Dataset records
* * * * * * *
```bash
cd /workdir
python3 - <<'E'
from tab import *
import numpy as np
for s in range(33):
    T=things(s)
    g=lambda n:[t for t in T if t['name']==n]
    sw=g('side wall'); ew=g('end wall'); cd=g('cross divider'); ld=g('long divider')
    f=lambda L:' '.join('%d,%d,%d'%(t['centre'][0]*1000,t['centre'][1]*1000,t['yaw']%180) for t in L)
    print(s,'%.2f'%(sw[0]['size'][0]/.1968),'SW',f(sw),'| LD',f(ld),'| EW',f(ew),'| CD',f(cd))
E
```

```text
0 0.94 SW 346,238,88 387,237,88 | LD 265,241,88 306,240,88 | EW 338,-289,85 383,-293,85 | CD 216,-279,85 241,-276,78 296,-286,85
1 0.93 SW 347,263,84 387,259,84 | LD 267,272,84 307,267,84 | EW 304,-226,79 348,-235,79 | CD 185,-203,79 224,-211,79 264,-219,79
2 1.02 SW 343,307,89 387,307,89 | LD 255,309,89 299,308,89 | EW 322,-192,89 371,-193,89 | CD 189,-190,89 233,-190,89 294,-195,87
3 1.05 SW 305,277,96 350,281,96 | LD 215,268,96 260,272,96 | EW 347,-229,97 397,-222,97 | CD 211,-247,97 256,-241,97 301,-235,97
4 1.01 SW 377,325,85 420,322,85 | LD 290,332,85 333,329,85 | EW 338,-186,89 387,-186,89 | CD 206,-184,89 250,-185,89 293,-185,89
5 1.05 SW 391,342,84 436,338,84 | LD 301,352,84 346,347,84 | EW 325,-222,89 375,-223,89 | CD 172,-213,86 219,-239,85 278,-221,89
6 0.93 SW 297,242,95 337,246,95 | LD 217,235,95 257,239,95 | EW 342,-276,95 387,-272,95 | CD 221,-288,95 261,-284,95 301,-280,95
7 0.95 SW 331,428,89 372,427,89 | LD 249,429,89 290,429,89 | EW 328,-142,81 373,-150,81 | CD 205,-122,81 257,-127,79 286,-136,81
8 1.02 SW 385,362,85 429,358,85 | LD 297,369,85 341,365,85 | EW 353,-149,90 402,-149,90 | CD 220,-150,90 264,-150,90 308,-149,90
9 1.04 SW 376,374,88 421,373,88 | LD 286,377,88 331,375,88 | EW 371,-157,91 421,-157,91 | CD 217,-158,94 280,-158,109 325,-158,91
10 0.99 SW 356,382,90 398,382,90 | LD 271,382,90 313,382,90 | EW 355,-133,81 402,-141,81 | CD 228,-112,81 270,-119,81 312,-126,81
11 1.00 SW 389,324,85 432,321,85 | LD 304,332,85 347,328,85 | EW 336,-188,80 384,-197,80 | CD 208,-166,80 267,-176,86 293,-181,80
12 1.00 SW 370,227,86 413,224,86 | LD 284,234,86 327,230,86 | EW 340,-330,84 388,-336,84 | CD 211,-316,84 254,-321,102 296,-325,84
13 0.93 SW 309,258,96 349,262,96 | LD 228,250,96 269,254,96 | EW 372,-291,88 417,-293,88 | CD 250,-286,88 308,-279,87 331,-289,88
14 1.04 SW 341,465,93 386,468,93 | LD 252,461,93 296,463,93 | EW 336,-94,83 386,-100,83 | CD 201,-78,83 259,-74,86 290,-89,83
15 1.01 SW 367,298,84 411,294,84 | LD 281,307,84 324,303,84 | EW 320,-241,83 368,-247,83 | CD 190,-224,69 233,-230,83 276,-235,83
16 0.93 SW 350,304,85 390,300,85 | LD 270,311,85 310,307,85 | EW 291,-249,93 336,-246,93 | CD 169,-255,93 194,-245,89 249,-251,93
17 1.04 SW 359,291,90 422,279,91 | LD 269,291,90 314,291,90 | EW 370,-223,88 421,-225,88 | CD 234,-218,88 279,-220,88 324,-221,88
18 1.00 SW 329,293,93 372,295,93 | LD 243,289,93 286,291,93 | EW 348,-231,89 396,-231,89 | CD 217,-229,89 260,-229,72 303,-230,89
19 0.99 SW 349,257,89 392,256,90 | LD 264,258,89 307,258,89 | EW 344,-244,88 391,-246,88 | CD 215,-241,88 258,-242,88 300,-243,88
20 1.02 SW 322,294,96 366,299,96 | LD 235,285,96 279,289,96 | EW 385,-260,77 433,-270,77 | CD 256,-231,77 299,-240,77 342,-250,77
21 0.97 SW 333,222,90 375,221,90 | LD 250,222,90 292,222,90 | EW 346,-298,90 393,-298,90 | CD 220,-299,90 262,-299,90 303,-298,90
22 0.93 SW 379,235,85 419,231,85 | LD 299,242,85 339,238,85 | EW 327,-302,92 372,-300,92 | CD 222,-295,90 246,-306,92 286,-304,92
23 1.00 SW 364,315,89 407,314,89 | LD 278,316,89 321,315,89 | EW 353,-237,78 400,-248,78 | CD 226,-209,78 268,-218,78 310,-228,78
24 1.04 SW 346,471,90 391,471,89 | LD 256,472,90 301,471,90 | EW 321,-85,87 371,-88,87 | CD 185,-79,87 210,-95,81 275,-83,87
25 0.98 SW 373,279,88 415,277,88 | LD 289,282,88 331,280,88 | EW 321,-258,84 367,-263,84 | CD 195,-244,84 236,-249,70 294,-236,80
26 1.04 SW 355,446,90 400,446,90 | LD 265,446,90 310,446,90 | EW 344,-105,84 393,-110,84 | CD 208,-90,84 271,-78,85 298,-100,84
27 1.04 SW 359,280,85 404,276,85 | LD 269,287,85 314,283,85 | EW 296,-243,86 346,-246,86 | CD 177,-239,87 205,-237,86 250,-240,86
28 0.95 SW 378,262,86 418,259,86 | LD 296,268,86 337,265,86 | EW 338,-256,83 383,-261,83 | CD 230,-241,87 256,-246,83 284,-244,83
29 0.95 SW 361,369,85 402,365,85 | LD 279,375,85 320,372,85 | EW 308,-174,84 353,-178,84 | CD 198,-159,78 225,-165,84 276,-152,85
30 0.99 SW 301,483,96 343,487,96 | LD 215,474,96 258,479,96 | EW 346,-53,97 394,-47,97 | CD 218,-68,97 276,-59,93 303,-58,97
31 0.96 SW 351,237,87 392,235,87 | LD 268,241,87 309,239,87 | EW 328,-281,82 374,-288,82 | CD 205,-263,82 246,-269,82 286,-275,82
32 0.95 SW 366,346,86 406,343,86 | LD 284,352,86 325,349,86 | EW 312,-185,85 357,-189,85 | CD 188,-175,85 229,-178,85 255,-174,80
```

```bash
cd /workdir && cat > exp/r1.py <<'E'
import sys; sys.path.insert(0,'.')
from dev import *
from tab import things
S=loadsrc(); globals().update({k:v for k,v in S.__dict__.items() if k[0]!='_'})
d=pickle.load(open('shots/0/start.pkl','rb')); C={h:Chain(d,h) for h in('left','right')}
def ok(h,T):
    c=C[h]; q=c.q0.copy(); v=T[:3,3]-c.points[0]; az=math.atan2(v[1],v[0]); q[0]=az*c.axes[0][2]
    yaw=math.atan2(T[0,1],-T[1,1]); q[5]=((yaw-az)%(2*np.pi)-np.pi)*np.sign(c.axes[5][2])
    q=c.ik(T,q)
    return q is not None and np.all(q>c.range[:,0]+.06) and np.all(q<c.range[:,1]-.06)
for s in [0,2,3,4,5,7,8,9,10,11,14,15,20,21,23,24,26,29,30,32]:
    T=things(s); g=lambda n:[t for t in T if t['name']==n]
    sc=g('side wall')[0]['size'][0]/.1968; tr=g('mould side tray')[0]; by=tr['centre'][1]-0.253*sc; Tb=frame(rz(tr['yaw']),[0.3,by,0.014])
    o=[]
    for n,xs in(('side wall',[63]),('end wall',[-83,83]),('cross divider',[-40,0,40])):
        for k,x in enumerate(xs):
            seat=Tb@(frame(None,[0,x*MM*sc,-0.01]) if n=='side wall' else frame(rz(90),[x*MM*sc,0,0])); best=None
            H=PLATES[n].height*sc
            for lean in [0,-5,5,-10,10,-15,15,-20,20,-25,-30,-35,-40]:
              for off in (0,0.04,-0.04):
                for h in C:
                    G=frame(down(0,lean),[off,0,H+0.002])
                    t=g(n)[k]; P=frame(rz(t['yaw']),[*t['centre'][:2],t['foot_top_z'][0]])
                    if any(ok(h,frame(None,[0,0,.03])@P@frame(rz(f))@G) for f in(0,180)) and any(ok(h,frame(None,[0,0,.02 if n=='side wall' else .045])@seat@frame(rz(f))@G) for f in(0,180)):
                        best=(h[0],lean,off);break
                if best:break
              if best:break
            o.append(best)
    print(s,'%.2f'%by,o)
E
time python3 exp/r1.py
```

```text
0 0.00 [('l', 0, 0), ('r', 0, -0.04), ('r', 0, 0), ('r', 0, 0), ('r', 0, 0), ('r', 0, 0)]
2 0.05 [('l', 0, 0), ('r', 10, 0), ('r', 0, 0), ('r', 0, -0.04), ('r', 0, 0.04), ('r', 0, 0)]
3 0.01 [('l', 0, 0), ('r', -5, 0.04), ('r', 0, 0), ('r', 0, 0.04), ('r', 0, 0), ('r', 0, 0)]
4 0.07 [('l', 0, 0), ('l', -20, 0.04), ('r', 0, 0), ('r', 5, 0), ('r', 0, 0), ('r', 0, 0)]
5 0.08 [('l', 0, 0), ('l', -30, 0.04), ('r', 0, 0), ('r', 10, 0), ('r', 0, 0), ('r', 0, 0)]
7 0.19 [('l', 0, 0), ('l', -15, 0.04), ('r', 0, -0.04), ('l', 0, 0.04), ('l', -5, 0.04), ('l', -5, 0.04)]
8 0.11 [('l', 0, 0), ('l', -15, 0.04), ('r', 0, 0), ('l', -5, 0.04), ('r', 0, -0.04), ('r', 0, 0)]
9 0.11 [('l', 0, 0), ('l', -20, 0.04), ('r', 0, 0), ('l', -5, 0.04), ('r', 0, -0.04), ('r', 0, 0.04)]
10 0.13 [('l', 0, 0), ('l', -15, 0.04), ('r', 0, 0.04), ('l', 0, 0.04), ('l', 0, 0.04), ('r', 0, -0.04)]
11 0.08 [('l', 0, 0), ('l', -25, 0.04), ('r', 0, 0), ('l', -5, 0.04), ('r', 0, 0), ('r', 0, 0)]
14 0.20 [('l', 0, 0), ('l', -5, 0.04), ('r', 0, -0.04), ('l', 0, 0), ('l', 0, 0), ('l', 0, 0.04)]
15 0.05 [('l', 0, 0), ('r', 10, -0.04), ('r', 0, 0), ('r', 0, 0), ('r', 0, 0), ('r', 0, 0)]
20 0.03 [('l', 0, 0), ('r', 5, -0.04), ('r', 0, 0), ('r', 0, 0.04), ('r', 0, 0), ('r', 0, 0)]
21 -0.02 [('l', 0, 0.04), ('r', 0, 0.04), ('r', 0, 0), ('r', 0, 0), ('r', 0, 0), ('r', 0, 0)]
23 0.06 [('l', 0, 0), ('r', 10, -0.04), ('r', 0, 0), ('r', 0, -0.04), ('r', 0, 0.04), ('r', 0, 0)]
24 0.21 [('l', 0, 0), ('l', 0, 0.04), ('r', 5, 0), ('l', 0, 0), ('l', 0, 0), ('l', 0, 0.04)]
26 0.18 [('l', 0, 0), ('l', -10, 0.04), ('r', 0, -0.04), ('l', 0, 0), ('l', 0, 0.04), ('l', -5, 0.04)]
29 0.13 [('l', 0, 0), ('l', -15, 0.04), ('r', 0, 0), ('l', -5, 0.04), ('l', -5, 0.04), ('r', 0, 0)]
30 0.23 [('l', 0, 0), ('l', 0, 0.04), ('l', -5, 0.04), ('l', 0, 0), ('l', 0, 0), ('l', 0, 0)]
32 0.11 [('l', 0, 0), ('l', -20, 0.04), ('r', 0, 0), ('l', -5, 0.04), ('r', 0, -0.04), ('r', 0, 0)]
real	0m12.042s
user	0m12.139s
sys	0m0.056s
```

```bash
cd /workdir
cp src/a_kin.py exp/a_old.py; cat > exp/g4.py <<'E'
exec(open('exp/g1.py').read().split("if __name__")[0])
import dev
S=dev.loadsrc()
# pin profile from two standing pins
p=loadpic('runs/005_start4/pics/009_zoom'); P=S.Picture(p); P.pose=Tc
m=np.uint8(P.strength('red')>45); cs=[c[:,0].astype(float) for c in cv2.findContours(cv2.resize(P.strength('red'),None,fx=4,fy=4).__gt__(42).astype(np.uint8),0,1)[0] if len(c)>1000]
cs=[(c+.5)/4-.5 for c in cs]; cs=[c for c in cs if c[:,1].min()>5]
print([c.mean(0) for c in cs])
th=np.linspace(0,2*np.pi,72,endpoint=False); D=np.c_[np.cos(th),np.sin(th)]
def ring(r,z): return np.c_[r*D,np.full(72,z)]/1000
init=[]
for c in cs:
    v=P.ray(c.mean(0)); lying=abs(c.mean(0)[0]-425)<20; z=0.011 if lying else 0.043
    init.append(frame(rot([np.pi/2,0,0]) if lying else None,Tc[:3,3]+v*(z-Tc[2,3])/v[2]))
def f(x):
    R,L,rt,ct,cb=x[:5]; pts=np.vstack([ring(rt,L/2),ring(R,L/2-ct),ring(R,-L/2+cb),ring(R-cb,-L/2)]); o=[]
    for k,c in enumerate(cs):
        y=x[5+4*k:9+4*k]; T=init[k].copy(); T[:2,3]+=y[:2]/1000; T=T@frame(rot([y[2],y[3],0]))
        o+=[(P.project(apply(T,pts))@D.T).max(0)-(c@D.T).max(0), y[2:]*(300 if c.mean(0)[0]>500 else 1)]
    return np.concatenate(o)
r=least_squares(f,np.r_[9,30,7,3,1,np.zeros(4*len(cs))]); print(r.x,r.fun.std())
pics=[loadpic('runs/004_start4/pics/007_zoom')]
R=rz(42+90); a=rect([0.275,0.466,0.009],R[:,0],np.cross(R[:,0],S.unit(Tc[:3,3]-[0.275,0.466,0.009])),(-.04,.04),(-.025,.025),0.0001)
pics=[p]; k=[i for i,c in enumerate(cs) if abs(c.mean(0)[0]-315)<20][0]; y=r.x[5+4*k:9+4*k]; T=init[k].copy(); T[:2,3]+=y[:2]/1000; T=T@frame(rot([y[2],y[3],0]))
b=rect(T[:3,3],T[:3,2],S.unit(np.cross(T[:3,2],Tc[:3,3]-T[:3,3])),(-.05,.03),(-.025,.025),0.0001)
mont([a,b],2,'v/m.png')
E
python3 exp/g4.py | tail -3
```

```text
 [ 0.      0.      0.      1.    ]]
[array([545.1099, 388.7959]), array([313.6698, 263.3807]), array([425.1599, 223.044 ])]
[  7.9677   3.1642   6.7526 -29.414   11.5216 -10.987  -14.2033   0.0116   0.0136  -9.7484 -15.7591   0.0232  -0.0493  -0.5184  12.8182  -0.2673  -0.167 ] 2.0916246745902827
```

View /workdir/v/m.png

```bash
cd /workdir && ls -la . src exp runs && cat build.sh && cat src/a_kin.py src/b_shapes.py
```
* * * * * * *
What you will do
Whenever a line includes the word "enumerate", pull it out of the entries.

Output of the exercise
        for k,x in enumerate(xs):
    for k,c in enumerate(cs):
pics=[p]; k=[i for i,c in enumerate(cs) if abs(c.mean(0)[0]-315)<20][0]; y=r.x[5+4*k:9+4*k]; T=init[k].copy(); T[:2,3]+=y[:2]/1000; T=T@frame(rot([y[2],y[3],0]))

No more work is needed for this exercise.